After 30 freakin years of putting cope and cope long cut in my mouth, this 46 year old has just reached 2400!!! Some hours were easier than others but each one was worth it!
It’s still not easy. Just two nights ago I found myself visiting a high school buddy and standing in front of a counter in 7-11. I bought a grape tootsie pop while he bought tobacco. I can’t hide from my former life but I can minimize the exposure to the trigger events. What I’ve found in return is so much more valuable. My quality time with my children and especially my wife is fantastically richer. Not just for them but for me. Because the specter of needing a gosh damn dip is no longer hanging in the air, I am so much more in the present and engaged with everybody.

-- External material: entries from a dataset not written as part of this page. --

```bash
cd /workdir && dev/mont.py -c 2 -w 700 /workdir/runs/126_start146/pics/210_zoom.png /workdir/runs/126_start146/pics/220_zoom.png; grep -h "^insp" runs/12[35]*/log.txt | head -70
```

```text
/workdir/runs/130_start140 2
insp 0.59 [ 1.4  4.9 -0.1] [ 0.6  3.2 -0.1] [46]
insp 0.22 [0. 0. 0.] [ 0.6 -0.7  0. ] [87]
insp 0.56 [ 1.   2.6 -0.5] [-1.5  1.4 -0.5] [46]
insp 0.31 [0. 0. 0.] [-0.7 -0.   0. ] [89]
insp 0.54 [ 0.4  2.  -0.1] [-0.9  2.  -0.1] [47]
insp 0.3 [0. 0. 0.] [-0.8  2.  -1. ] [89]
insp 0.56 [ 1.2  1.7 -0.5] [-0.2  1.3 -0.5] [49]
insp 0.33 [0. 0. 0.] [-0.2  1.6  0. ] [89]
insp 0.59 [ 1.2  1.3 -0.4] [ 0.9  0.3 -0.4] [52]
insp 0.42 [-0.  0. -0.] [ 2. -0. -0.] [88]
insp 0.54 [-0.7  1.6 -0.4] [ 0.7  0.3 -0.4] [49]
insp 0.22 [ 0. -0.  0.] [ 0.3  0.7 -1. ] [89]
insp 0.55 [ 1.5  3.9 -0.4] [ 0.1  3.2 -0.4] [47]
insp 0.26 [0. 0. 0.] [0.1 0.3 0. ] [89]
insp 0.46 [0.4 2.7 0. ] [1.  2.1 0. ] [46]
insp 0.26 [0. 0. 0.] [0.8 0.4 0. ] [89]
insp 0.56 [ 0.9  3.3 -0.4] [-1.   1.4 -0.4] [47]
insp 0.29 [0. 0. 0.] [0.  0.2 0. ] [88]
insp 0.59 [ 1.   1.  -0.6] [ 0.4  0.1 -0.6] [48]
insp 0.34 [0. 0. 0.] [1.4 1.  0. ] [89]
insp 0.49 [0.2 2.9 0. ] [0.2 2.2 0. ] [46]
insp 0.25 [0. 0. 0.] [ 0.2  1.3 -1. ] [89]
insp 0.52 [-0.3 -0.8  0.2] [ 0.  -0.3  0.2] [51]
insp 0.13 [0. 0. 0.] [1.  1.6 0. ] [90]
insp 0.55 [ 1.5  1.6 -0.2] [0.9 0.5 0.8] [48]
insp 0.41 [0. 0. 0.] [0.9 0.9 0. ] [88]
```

I’m so much more relaxed now that I don’t have to constantly be thinking around the next corner, figuring out when my next dip comes. I can just get on an airplane without the elaborate preparations of getting the right size coffee cup and window seat so I can dip in flight. I could go on practically forever with the upside. My kids only half believe my quit is real and that I’ve not had one sliver of nicotine in 100 days but they’ll eventually come to believe.
I still come to this site and will continue to every morning as my homepage. It’s a strong reminder that the bitch is always out there and to never let my guard down. I’ll reach out now and again and if you want to gain some support, I’m here for you.